This Dinosaur Dove Like A Duck To Catch Its Prey

By Hannah Lozada

Scientists claim that they discovered, “The World’s First Swimming Dinosaur,” according to a recent study. The species, called “Natovenator polydontus,” was discovered in the Gobi Desert of Mongolia. 

Earlier this month, a study published in Communications Biology states that the dinosaur might’ve had the proper adaptations fit for swimming. 

According to the study article published on nature.com, “Here we report a new theropod, Natovenator polydontus gen. et sp. nov., from the Upper Cretaceous of Mongolia. The new specimen includes a well-preserved skeleton with several articulated dorsal ribs that are posterolaterally oriented to streamline the body as in diving birds. Additionally, the widely arched proximal rib shafts reflect a dorsoventrally compressed rib cage like aquatic reptiles.

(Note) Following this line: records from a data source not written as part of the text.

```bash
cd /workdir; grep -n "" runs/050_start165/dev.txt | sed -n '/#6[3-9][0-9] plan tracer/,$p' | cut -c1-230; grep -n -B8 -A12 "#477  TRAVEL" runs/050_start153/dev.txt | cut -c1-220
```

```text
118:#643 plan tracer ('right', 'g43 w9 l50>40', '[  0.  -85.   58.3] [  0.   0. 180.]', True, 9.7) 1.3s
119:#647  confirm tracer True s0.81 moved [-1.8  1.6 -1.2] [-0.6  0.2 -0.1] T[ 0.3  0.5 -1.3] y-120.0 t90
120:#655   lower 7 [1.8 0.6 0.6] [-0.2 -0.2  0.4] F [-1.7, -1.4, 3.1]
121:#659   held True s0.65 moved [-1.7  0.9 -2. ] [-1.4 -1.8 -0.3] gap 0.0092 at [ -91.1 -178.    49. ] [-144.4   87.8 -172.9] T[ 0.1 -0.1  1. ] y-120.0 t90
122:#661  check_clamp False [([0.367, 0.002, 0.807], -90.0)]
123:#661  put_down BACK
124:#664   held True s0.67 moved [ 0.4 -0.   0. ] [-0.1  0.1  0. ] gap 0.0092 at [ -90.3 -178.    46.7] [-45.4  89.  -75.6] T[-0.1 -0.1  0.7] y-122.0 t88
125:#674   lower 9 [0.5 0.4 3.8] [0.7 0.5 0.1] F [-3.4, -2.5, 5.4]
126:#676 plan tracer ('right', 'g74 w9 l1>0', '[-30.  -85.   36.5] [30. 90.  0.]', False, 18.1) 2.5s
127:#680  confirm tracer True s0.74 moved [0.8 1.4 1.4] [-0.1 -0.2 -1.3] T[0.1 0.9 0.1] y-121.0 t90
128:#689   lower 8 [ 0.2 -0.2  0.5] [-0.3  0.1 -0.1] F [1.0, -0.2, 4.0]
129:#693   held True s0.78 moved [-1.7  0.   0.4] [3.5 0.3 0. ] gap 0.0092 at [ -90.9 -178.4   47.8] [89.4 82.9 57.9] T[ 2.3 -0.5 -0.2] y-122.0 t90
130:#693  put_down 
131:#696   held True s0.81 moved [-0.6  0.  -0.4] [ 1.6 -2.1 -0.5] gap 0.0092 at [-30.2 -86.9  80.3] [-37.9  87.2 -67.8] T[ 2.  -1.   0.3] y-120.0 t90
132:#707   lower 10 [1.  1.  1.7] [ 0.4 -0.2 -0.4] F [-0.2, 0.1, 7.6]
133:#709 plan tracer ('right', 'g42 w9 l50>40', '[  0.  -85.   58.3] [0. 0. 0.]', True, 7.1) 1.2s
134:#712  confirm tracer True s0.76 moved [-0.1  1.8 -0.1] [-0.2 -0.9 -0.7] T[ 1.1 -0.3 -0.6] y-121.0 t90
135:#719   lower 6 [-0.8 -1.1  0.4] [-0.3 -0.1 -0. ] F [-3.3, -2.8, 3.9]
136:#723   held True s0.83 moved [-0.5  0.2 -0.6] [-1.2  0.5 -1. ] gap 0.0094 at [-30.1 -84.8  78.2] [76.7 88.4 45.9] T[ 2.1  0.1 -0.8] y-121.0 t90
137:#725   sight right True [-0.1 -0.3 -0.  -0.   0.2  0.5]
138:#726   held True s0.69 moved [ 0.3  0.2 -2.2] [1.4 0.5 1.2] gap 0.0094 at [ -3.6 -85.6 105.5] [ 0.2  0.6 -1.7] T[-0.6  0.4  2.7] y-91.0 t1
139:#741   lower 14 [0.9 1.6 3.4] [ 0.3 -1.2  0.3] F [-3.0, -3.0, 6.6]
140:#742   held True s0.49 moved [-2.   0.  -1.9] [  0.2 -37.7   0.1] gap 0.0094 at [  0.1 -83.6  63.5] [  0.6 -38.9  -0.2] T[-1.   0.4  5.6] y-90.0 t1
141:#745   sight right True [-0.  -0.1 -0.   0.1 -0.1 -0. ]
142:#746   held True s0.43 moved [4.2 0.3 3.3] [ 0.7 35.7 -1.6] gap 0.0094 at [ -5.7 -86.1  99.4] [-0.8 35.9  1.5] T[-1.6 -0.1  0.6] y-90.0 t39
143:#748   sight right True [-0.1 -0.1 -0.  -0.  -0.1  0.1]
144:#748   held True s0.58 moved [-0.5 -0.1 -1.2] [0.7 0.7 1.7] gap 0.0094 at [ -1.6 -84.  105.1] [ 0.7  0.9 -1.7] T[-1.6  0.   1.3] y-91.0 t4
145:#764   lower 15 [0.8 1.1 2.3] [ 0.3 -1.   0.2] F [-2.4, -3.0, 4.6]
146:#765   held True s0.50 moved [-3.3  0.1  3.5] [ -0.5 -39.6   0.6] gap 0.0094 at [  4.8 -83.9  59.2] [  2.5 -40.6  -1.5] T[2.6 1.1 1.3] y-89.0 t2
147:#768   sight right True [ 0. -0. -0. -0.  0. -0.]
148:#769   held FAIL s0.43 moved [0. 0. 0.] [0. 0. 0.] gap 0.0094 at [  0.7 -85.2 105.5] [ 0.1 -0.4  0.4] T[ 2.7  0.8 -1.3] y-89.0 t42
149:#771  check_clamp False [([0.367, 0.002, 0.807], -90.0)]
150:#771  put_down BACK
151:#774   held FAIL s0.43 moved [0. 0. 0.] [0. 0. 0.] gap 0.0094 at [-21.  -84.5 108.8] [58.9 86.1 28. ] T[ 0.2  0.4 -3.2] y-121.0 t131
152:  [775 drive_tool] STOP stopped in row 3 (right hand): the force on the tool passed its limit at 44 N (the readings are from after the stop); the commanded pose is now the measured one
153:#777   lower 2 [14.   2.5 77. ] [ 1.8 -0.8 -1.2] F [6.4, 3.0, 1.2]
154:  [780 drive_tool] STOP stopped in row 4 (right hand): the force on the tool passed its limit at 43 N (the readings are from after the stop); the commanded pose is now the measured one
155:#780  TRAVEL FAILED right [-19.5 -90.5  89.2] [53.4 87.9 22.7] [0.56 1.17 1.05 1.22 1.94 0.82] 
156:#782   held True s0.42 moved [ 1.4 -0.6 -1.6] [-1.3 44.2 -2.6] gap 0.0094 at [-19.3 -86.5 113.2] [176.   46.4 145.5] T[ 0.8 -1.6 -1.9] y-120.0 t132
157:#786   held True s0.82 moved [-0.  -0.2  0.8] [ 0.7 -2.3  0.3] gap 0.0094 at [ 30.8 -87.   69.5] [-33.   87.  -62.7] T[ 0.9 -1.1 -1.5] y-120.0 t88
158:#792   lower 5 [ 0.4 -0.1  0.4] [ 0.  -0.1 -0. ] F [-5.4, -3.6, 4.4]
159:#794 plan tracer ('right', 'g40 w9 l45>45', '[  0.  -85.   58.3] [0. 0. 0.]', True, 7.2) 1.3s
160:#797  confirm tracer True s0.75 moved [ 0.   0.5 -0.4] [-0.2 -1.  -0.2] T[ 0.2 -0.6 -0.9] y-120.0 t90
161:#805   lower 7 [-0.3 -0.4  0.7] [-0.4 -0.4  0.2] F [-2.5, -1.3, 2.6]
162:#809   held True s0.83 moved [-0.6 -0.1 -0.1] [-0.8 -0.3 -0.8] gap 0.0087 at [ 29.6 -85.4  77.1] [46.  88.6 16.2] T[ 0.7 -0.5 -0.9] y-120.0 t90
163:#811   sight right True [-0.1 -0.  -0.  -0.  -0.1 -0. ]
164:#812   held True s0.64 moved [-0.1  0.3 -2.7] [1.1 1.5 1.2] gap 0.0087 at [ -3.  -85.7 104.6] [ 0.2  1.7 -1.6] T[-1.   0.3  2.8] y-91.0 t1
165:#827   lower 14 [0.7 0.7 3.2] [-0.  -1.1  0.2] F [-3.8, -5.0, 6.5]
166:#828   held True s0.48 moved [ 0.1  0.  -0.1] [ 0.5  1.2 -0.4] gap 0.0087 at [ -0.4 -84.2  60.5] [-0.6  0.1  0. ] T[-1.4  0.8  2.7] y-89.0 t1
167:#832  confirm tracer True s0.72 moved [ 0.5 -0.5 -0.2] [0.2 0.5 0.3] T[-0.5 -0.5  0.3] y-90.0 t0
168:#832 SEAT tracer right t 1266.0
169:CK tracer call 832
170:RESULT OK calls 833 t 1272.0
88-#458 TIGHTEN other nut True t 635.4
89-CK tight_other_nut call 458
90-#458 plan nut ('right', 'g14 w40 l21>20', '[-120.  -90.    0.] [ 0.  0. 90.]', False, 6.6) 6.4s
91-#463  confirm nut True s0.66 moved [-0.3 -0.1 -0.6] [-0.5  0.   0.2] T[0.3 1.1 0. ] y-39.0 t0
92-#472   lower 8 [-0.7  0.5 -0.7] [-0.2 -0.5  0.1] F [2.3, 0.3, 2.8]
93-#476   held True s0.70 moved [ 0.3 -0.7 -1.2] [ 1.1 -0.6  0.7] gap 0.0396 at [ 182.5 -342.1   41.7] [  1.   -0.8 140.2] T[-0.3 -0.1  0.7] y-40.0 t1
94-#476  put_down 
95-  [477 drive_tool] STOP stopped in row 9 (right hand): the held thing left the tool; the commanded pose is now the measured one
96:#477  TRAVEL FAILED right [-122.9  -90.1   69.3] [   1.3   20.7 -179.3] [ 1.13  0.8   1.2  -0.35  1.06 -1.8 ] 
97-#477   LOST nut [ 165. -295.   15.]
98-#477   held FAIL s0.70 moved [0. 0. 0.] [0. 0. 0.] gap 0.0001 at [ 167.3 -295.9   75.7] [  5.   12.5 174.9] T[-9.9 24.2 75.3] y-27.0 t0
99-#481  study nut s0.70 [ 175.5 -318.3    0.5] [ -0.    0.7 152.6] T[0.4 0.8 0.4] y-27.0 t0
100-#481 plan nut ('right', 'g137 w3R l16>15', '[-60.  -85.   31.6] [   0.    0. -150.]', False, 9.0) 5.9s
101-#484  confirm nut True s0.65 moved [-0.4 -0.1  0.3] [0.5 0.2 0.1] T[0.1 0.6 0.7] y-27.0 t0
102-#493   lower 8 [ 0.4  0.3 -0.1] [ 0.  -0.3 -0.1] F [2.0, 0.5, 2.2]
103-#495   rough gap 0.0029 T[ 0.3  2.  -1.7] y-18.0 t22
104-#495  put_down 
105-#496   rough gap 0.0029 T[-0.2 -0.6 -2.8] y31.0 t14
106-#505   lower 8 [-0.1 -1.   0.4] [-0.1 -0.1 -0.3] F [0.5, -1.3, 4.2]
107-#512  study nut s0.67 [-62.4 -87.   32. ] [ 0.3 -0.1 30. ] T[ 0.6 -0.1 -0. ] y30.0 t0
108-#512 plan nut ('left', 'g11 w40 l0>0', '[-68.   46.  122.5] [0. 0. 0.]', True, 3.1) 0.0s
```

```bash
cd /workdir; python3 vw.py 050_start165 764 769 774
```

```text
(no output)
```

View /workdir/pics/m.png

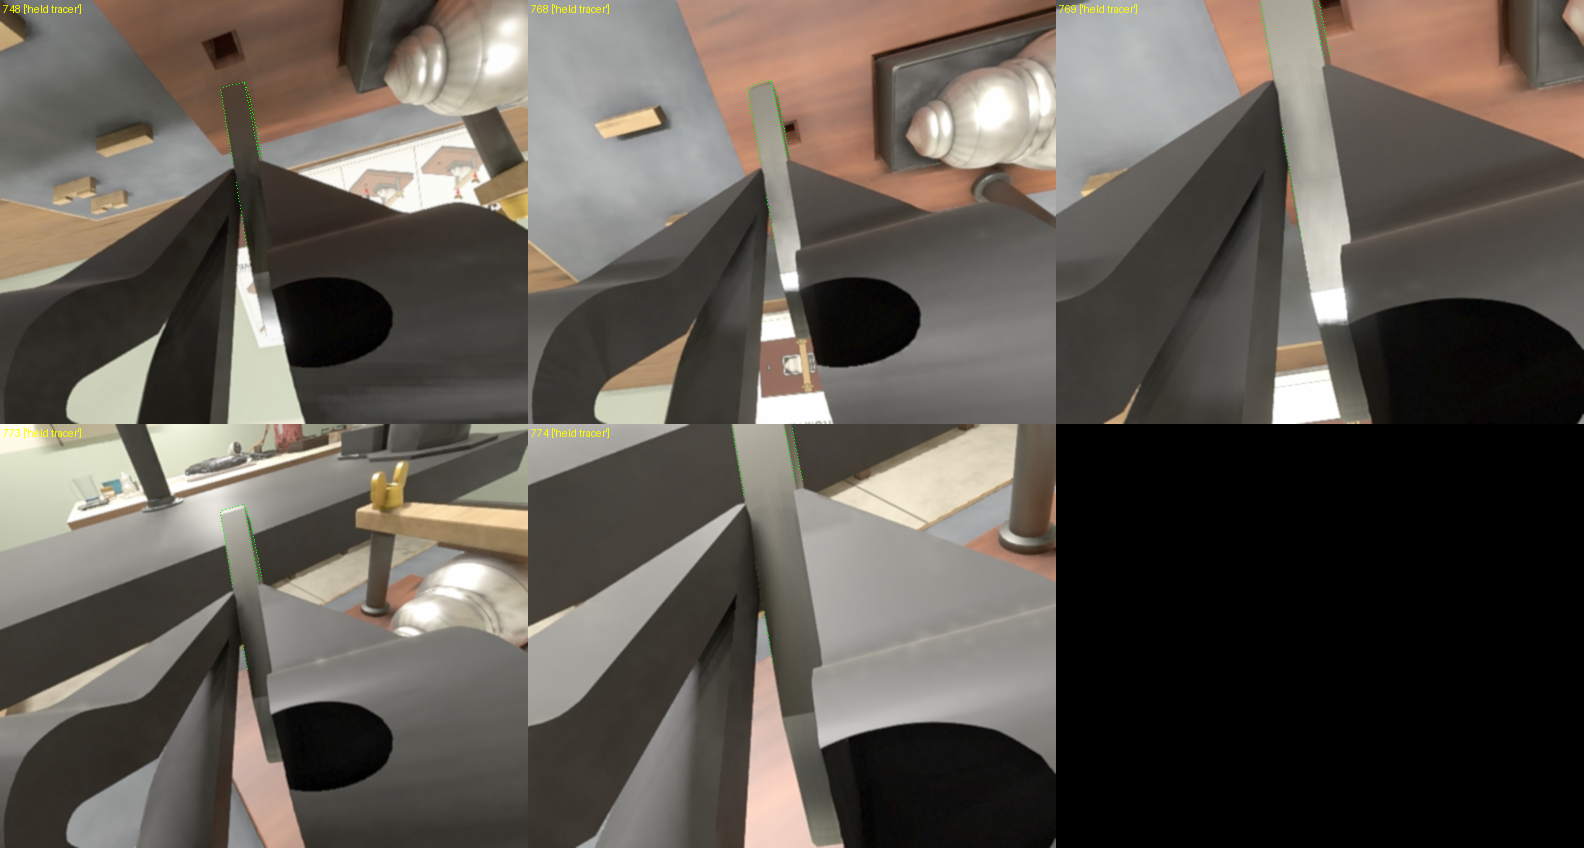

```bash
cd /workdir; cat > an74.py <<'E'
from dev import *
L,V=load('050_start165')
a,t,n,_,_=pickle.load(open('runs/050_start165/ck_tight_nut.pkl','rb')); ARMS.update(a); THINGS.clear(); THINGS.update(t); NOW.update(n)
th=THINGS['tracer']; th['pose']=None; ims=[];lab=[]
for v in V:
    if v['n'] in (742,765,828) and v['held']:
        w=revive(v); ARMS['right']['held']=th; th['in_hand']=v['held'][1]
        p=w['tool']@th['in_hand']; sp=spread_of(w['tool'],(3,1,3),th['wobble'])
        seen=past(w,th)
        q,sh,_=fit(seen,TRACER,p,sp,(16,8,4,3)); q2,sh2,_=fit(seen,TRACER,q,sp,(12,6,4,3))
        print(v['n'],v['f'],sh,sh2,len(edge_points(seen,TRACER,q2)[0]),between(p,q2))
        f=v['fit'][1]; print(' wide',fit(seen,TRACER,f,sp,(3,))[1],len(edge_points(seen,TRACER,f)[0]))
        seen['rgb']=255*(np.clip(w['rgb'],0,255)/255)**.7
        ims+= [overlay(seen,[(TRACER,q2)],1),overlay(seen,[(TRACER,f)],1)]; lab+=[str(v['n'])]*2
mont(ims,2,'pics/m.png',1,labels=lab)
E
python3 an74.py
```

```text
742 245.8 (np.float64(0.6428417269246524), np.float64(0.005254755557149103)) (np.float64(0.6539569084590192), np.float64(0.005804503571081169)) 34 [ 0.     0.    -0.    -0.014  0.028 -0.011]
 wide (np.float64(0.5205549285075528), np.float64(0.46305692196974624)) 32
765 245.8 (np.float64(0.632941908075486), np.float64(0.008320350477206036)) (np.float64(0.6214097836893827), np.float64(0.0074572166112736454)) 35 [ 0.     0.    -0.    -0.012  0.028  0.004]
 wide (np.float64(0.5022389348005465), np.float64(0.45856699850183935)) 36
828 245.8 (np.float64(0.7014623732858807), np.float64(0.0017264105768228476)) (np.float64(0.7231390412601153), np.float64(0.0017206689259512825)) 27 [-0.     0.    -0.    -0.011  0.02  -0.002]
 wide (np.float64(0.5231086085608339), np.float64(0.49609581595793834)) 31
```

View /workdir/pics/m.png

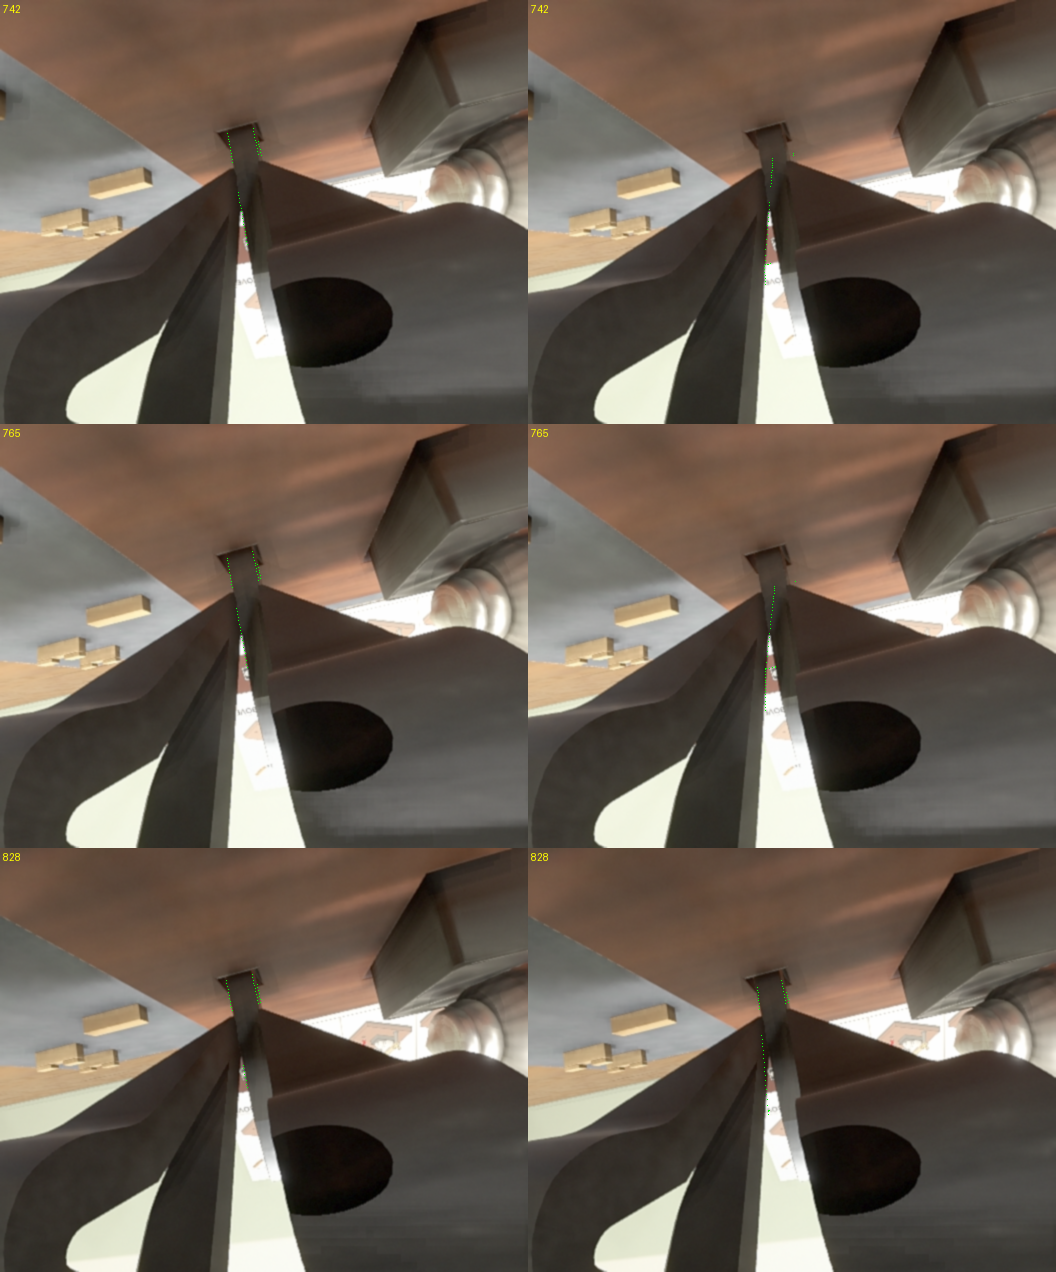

Despite the body being found in a desert, there is evidence that the Gobi Desert could’ve contained lakes and other bodies of water millions of years ago. This study states that the dinosaur may have dove into the water like a duck to hunt its prey, “Additionally, the widely arched proximal rib shafts reflect a dorsoventrally compressed rib cage like aquatic reptiles. Its body shape suggests that Natovenator was a potentially capable swimming predator, and the streamlined body evolved independently in separate lineages of theropod dinosaurs.”

It is described as a theropod with three toes with claws on each limb. The Natovenator roamed the Earth in Mongolia during the Upper Cretaceous period around 145 to 66 million years ago.

Researchers from Seoul National University, the Mongolian Academy of Sciences, and the University of Alberta teamed up to work on the study. Researchers realized that it possessed streamlined ribs just like other swimming birds. They also came to the conclusion that it could’ve been a swimming predator.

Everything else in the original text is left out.